= Permission (magazine) =

Pauley Perrette on the cover of Permission

Permission was one of the largest gothic magazines of the 1990s. It was first produced in Chicago in 1992 by Jayson Elliot. The first issue appeared as a newsprint 'zine, with a mix of articles about bands (such as Alien Sex Fiend and Young Gods), amateur poetry, disturbing comics (such as Scott Warren piece on serial killer Ed Gein), and fiction by local industrial musicians such as Jim Marcus (Die Warzaw).

As the industrial and gothic scenes peaked in the US during the early and mid-nineties, Permission grew rapidly, putting out ten issues at the rate of about two or three per year. Before Permission, the pre-eminent goth magazine had been Propaganda; but its fan base began to stagnate just as Permissions began to grow. While Propaganda and its emulators (Ghastly, Carpe Noctem, Dark Angel, etc.) reflected a serious, almost dogmatic approach to goth, Permission took a more jumbled, even humorous approach. Though it was prone to slip into self-importance from time to time as well, regular features like "Why'd You Get Kicked Out of Denny's?" or "Science Geek" kept things light. Every issue had comics in the back, and readers were more likely to find a pin-up of a professional wrestler The Undertaker than gothic makeup tips.

Publishing in the days before the Web, Permission was, along with related publication IndustrialnatioN, a primary source for reviews of goth and industrial music. A typical issue would contain between one and two hundred album reviews. The writing quality was varied; though the features themselves could be insightful.

Permissions music coverage in the '90s reads like a guide to industrial/goth, from Skinny Puppy and KMFDM to Human Drama and Kommunity FK, and was known for its irreverent photography. Legendary Pink Dots wore a giant toy hat in a photo booth. Sheep on Drugs were given tiny birds and toy mushrooms. Thrill Kill Kult was splayed across the hood of a flaming '70s conversion van. Pigface appeared as just an iron and a blender.

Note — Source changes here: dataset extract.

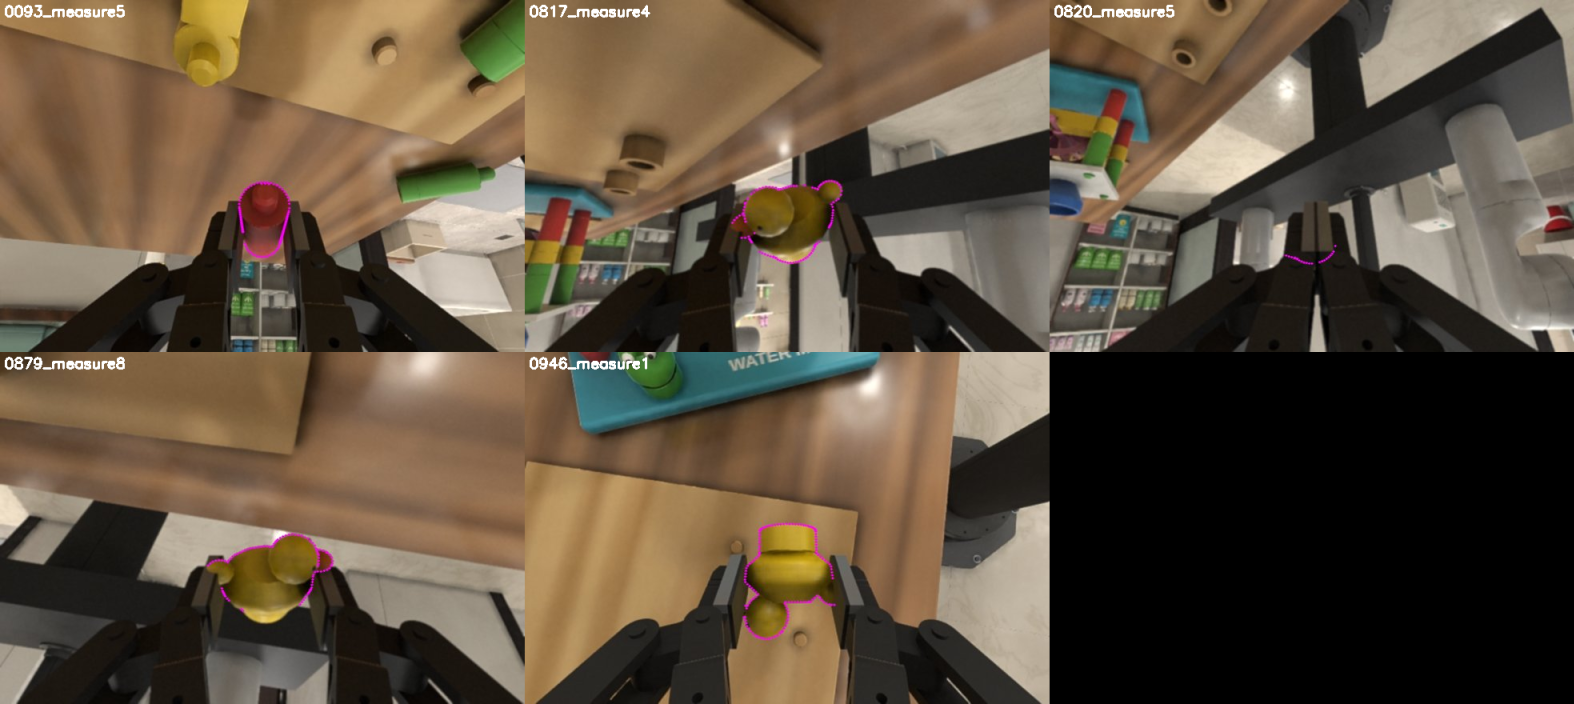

A compilation album released by Permission was titled "TV Terror: Felching A Dead Horse" and featured covers of television theme songs played by some of the darkest, loudest bands of the time. The album had the distinction of being the catalyst for the first use of the word "felch" on national television, when Kurt Loder reported its release on MTV News.

The magazine's creator Jayson Elliot was busy in the goth industrial scene and often travelled to throw Permission parties or tours with bands. In 1994, he managed Procession, the "world gothic tour" featuring goth bands from four countries traveling around the United States. While turnout was heavy for the tour, a series of mishaps and conflicts left him soured on the scene. Moving the magazine to San Francisco in 1995, Permission continued to grow, though as its circulation increased, Jayson took the direction further and further from its punk/goth/industrial origins. By 1997, the magazine had reached its peak of popularity, with over forty thousand readers. Still, the strain of running the magazine and his disaffection with the scene led Jayson to cease publication in 2001.

In 2004, Permission re-formed in New York City, again under Jayson Elliot's direction. The magazine re-launched with an entirely new focus and design, much like the Details magazine in the 1980s did, without referencing the past. Now a fashion and lifestyle magazine, Permission bills itself as "life + style for emerging artists", and focuses on up-and-comers in all the creative fields.